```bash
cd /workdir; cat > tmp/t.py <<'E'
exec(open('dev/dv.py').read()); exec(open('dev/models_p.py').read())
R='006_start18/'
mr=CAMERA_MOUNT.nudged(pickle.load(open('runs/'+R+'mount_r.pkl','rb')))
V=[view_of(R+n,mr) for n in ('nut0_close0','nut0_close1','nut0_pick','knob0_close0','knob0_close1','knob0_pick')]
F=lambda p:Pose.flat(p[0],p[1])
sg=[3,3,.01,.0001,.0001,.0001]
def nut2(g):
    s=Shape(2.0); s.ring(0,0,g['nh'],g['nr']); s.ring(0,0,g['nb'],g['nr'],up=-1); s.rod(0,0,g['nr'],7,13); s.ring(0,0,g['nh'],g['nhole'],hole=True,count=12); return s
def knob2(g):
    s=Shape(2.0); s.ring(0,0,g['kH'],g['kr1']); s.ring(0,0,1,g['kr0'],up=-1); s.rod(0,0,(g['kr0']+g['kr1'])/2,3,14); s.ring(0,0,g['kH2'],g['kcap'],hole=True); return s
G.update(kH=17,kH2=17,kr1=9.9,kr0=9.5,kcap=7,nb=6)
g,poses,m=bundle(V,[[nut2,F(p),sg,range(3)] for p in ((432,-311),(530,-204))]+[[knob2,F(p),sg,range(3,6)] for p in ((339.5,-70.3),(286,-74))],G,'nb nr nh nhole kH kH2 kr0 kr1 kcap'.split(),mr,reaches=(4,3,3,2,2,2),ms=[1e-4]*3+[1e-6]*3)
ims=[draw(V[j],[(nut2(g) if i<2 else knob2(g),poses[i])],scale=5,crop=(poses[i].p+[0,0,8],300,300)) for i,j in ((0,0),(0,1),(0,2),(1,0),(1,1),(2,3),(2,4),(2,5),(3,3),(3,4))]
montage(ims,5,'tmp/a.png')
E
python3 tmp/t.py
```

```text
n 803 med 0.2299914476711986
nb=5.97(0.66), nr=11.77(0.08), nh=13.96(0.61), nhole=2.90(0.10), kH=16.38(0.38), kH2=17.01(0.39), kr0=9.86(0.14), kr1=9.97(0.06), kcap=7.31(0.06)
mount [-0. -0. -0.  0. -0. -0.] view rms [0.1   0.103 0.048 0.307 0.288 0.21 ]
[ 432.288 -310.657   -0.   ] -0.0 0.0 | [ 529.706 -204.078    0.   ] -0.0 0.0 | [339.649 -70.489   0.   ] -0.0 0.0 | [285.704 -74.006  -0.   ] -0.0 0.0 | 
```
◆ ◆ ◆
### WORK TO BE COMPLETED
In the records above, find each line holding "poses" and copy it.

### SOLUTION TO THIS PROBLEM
g,poses,m=bundle(V,[[nut2,F(p),sg,range(3)] for p in ((432,-311),(530,-204))]+[[knob2,F(p),sg,range(3,6)] for p in ((339.5,-70.3),(286,-74))],G,'nb nr nh nhole kH kH2 kr0 kr1 kcap'.split(),mr,reaches=(4,3,3,2,2,2),ms=[1e-4]*3+[1e-6]*3)
ims=[draw(V[j],[(nut2(g) if i<2 else knob2(g),poses[i])],scale=5,crop=(poses[i].p+[0,0,8],300,300)) for i,j in ((0,0),(0,1),(0,2),(1,0),(1,1),(2,3),(2,4),(2,5),(3,3),(3,4))]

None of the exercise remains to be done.